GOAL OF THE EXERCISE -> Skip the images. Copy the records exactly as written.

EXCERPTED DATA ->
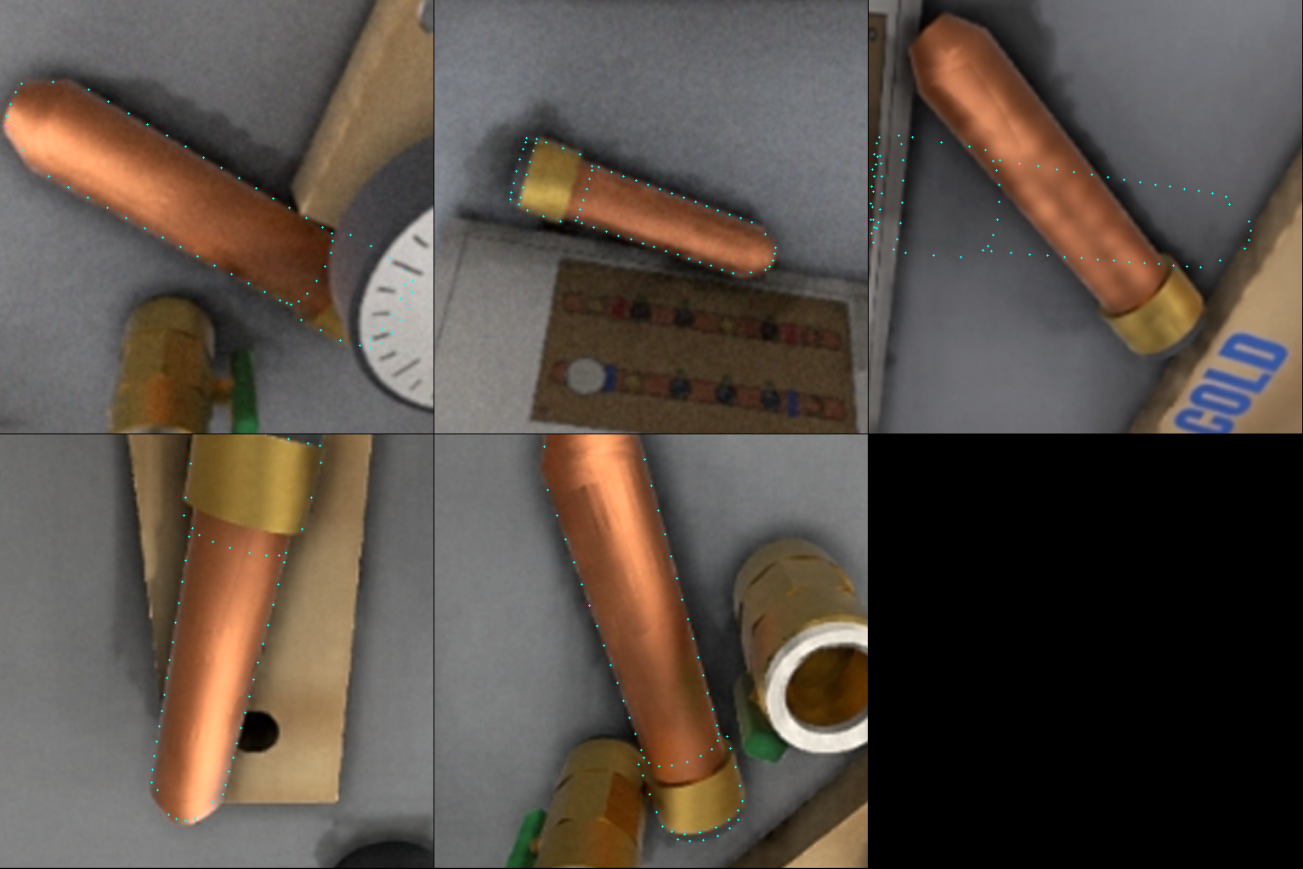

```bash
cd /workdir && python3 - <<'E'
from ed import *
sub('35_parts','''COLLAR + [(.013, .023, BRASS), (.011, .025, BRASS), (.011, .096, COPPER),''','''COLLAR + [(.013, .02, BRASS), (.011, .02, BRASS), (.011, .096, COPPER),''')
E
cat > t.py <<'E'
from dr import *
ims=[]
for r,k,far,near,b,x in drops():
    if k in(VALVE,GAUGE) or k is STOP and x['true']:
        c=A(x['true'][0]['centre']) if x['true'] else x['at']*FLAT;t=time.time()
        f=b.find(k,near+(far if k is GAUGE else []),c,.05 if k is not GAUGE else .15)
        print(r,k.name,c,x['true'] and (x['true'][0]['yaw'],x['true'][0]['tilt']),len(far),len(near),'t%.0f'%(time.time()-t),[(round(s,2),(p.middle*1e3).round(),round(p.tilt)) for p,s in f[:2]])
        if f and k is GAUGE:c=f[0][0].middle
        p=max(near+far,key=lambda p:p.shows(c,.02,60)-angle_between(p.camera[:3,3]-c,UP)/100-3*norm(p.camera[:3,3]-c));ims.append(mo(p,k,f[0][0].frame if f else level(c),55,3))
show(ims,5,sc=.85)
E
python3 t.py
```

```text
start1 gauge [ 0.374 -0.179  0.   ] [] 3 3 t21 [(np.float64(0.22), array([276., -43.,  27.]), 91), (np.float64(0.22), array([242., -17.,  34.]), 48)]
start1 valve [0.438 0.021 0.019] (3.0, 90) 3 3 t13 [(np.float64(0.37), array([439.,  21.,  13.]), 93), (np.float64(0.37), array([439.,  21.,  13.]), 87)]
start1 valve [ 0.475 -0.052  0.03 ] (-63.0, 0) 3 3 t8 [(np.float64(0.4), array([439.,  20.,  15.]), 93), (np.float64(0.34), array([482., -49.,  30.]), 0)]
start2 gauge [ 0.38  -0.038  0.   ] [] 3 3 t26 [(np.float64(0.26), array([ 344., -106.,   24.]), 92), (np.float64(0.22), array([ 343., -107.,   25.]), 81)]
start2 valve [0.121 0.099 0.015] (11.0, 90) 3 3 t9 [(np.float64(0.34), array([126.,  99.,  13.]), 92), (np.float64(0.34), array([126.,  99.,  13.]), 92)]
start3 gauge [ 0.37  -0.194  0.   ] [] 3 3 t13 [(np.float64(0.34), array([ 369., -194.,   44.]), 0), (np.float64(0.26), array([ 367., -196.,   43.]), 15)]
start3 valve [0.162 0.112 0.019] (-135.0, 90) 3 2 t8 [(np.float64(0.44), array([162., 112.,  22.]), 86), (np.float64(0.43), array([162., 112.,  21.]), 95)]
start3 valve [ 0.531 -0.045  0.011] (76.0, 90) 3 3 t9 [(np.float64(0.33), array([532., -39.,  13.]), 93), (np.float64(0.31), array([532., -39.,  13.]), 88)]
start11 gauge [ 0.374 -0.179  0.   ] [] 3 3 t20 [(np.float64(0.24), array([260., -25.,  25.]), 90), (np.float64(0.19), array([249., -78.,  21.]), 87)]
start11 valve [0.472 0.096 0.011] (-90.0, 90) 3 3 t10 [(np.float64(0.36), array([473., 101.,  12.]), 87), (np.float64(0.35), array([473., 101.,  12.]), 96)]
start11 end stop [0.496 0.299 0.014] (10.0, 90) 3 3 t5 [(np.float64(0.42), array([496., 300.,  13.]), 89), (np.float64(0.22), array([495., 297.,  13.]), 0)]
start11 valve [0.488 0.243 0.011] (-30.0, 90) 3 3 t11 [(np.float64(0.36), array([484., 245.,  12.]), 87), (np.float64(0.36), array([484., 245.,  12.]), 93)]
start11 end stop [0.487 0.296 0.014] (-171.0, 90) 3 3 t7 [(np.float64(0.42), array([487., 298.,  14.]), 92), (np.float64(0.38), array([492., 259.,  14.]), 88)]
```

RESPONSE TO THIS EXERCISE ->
```bash
cd /workdir && python3 - <<'E'
from ed import *
sub('35_parts','''COLLAR + [(.013, .023, BRASS), (.011, .025, BRASS), (.011, .096, COPPER),''','''COLLAR + [(.013, .02, BRASS), (.011, .02, BRASS), (.011, .096, COPPER),''')
E
cat > t.py <<'E'
from dr import *
ims=[]
for r,k,far,near,b,x in drops():
    if k in(VALVE,GAUGE) or k is STOP and x['true']:
        c=A(x['true'][0]['centre']) if x['true'] else x['at']*FLAT;t=time.time()
        f=b.find(k,near+(far if k is GAUGE else []),c,.05 if k is not GAUGE else .15)
        print(r,k.name,c,x['true'] and (x['true'][0]['yaw'],x['true'][0]['tilt']),len(far),len(near),'t%.0f'%(time.time()-t),[(round(s,2),(p.middle*1e3).round(),round(p.tilt)) for p,s in f[:2]])
        if f and k is GAUGE:c=f[0][0].middle
        p=max(near+far,key=lambda p:p.shows(c,.02,60)-angle_between(p.camera[:3,3]-c,UP)/100-3*norm(p.camera[:3,3]-c));ims.append(mo(p,k,f[0][0].frame if f else level(c),55,3))
show(ims,5,sc=.85)
E
python3 t.py
```

```text
start1 gauge [ 0.374 -0.179  0.   ] [] 3 3 t21 [(np.float64(0.22), array([276., -43.,  27.]), 91), (np.float64(0.22), array([242., -17.,  34.]), 48)]
start1 valve [0.438 0.021 0.019] (3.0, 90) 3 3 t13 [(np.float64(0.37), array([439.,  21.,  13.]), 93), (np.float64(0.37), array([439.,  21.,  13.]), 87)]
start1 valve [ 0.475 -0.052  0.03 ] (-63.0, 0) 3 3 t8 [(np.float64(0.4), array([439.,  20.,  15.]), 93), (np.float64(0.34), array([482., -49.,  30.]), 0)]
start2 gauge [ 0.38  -0.038  0.   ] [] 3 3 t26 [(np.float64(0.26), array([ 344., -106.,   24.]), 92), (np.float64(0.22), array([ 343., -107.,   25.]), 81)]
start2 valve [0.121 0.099 0.015] (11.0, 90) 3 3 t9 [(np.float64(0.34), array([126.,  99.,  13.]), 92), (np.float64(0.34), array([126.,  99.,  13.]), 92)]
start3 gauge [ 0.37  -0.194  0.   ] [] 3 3 t13 [(np.float64(0.34), array([ 369., -194.,   44.]), 0), (np.float64(0.26), array([ 367., -196.,   43.]), 15)]
start3 valve [0.162 0.112 0.019] (-135.0, 90) 3 2 t8 [(np.float64(0.44), array([162., 112.,  22.]), 86), (np.float64(0.43), array([162., 112.,  21.]), 95)]
start3 valve [ 0.531 -0.045  0.011] (76.0, 90) 3 3 t9 [(np.float64(0.33), array([532., -39.,  13.]), 93), (np.float64(0.31), array([532., -39.,  13.]), 88)]
start11 gauge [ 0.374 -0.179  0.   ] [] 3 3 t20 [(np.float64(0.24), array([260., -25.,  25.]), 90), (np.float64(0.19), array([249., -78.,  21.]), 87)]
start11 valve [0.472 0.096 0.011] (-90.0, 90) 3 3 t10 [(np.float64(0.36), array([473., 101.,  12.]), 87), (np.float64(0.35), array([473., 101.,  12.]), 96)]
start11 end stop [0.496 0.299 0.014] (10.0, 90) 3 3 t5 [(np.float64(0.42), array([496., 300.,  13.]), 89), (np.float64(0.22), array([495., 297.,  13.]), 0)]
start11 valve [0.488 0.243 0.011] (-30.0, 90) 3 3 t11 [(np.float64(0.36), array([484., 245.,  12.]), 87), (np.float64(0.36), array([484., 245.,  12.]), 93)]
start11 end stop [0.487 0.296 0.014] (-171.0, 90) 3 3 t7 [(np.float64(0.42), array([487., 298.,  14.]), 92), (np.float64(0.38), array([492., 259.,  14.]), 88)]
```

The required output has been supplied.